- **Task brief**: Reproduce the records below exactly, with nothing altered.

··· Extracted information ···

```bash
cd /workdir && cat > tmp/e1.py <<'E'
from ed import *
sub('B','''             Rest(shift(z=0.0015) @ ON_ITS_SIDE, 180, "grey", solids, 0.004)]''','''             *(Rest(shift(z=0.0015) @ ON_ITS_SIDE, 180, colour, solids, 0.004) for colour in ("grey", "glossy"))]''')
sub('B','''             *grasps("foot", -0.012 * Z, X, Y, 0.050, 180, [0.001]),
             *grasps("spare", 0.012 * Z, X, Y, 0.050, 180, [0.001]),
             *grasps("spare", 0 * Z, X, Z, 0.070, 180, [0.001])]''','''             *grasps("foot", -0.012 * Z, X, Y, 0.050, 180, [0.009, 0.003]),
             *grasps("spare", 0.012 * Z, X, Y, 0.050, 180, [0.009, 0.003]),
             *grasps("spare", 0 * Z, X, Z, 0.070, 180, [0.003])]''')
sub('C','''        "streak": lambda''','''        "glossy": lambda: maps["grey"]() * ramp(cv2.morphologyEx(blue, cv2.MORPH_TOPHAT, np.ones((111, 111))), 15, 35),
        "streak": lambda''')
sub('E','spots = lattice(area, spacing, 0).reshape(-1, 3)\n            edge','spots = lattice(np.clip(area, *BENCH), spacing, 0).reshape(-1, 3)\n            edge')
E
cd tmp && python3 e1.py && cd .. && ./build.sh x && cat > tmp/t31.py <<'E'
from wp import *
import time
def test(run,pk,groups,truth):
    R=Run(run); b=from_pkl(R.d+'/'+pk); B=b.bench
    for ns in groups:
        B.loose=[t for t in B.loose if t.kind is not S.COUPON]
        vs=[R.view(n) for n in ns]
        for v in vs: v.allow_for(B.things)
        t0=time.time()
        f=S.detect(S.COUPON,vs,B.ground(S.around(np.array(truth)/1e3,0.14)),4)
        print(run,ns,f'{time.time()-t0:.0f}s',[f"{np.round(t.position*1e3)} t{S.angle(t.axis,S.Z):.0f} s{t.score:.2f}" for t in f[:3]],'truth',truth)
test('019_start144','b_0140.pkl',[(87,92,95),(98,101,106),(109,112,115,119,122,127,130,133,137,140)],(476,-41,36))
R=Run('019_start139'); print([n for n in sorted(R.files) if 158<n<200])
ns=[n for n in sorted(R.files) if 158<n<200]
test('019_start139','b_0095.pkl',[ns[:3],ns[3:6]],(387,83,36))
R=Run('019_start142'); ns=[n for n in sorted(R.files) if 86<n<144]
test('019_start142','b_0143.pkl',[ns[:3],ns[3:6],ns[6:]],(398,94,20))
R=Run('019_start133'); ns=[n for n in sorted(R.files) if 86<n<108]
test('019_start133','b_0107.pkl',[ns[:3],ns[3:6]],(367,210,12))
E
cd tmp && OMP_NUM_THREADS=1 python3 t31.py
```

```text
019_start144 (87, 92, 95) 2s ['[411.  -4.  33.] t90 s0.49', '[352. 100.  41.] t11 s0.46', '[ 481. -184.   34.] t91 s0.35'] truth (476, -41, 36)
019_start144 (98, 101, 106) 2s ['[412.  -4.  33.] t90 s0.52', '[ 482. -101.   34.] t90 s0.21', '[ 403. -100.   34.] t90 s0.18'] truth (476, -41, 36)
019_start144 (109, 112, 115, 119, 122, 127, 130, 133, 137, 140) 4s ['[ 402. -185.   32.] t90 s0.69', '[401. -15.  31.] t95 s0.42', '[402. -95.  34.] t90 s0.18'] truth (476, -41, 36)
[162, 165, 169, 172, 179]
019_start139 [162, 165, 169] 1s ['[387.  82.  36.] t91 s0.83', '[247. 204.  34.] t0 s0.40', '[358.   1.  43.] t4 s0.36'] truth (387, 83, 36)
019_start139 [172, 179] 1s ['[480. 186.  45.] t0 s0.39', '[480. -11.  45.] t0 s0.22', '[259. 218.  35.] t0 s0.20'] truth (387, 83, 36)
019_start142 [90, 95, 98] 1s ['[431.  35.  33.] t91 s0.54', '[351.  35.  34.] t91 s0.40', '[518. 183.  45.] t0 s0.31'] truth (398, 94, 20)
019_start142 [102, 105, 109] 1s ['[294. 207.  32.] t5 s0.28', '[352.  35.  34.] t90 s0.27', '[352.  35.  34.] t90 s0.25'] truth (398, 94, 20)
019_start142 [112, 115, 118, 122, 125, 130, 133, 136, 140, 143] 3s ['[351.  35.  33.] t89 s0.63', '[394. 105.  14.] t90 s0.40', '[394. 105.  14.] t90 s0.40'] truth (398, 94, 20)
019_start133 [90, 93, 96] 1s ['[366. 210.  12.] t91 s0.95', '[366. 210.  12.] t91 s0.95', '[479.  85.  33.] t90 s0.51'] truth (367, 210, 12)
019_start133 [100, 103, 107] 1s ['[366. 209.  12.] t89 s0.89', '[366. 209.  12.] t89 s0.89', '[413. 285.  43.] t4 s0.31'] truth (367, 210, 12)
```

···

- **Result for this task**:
```bash
cd /workdir && cat > tmp/e1.py <<'E'
from ed import *
sub('B','''             Rest(shift(z=0.0015) @ ON_ITS_SIDE, 180, "grey", solids, 0.004)]''','''             *(Rest(shift(z=0.0015) @ ON_ITS_SIDE, 180, colour, solids, 0.004) for colour in ("grey", "glossy"))]''')
sub('B','''             *grasps("foot", -0.012 * Z, X, Y, 0.050, 180, [0.001]),
             *grasps("spare", 0.012 * Z, X, Y, 0.050, 180, [0.001]),
             *grasps("spare", 0 * Z, X, Z, 0.070, 180, [0.001])]''','''             *grasps("foot", -0.012 * Z, X, Y, 0.050, 180, [0.009, 0.003]),
             *grasps("spare", 0.012 * Z, X, Y, 0.050, 180, [0.009, 0.003]),
             *grasps("spare", 0 * Z, X, Z, 0.070, 180, [0.003])]''')
sub('C','''        "streak": lambda''','''        "glossy": lambda: maps["grey"]() * ramp(cv2.morphologyEx(blue, cv2.MORPH_TOPHAT, np.ones((111, 111))), 15, 35),
        "streak": lambda''')
sub('E','spots = lattice(area, spacing, 0).reshape(-1, 3)\n            edge','spots = lattice(np.clip(area, *BENCH), spacing, 0).reshape(-1, 3)\n            edge')
E
cd tmp && python3 e1.py && cd .. && ./build.sh x && cat > tmp/t31.py <<'E'
from wp import *
import time
def test(run,pk,groups,truth):
    R=Run(run); b=from_pkl(R.d+'/'+pk); B=b.bench
    for ns in groups:
        B.loose=[t for t in B.loose if t.kind is not S.COUPON]
        vs=[R.view(n) for n in ns]
        for v in vs: v.allow_for(B.things)
        t0=time.time()
        f=S.detect(S.COUPON,vs,B.ground(S.around(np.array(truth)/1e3,0.14)),4)
        print(run,ns,f'{time.time()-t0:.0f}s',[f"{np.round(t.position*1e3)} t{S.angle(t.axis,S.Z):.0f} s{t.score:.2f}" for t in f[:3]],'truth',truth)
test('019_start144','b_0140.pkl',[(87,92,95),(98,101,106),(109,112,115,119,122,127,130,133,137,140)],(476,-41,36))
R=Run('019_start139'); print([n for n in sorted(R.files) if 158<n<200])
ns=[n for n in sorted(R.files) if 158<n<200]
test('019_start139','b_0095.pkl',[ns[:3],ns[3:6]],(387,83,36))
R=Run('019_start142'); ns=[n for n in sorted(R.files) if 86<n<144]
test('019_start142','b_0143.pkl',[ns[:3],ns[3:6],ns[6:]],(398,94,20))
R=Run('019_start133'); ns=[n for n in sorted(R.files) if 86<n<108]
test('019_start133','b_0107.pkl',[ns[:3],ns[3:6]],(367,210,12))
E
cd tmp && OMP_NUM_THREADS=1 python3 t31.py
```

```text
019_start144 (87, 92, 95) 2s ['[411.  -4.  33.] t90 s0.49', '[352. 100.  41.] t11 s0.46', '[ 481. -184.   34.] t91 s0.35'] truth (476, -41, 36)
019_start144 (98, 101, 106) 2s ['[412.  -4.  33.] t90 s0.52', '[ 482. -101.   34.] t90 s0.21', '[ 403. -100.   34.] t90 s0.18'] truth (476, -41, 36)
019_start144 (109, 112, 115, 119, 122, 127, 130, 133, 137, 140) 4s ['[ 402. -185.   32.] t90 s0.69', '[401. -15.  31.] t95 s0.42', '[402. -95.  34.] t90 s0.18'] truth (476, -41, 36)
[162, 165, 169, 172, 179]
019_start139 [162, 165, 169] 1s ['[387.  82.  36.] t91 s0.83', '[247. 204.  34.] t0 s0.40', '[358.   1.  43.] t4 s0.36'] truth (387, 83, 36)
019_start139 [172, 179] 1s ['[480. 186.  45.] t0 s0.39', '[480. -11.  45.] t0 s0.22', '[259. 218.  35.] t0 s0.20'] truth (387, 83, 36)
019_start142 [90, 95, 98] 1s ['[431.  35.  33.] t91 s0.54', '[351.  35.  34.] t91 s0.40', '[518. 183.  45.] t0 s0.31'] truth (398, 94, 20)
019_start142 [102, 105, 109] 1s ['[294. 207.  32.] t5 s0.28', '[352.  35.  34.] t90 s0.27', '[352.  35.  34.] t90 s0.25'] truth (398, 94, 20)
019_start142 [112, 115, 118, 122, 125, 130, 133, 136, 140, 143] 3s ['[351.  35.  33.] t89 s0.63', '[394. 105.  14.] t90 s0.40', '[394. 105.  14.] t90 s0.40'] truth (398, 94, 20)
019_start133 [90, 93, 96] 1s ['[366. 210.  12.] t91 s0.95', '[366. 210.  12.] t91 s0.95', '[479.  85.  33.] t90 s0.51'] truth (367, 210, 12)
019_start133 [100, 103, 107] 1s ['[366. 209.  12.] t89 s0.89', '[366. 209.  12.] t89 s0.89', '[413. 285.  43.] t4 s0.31'] truth (367, 210, 12)
```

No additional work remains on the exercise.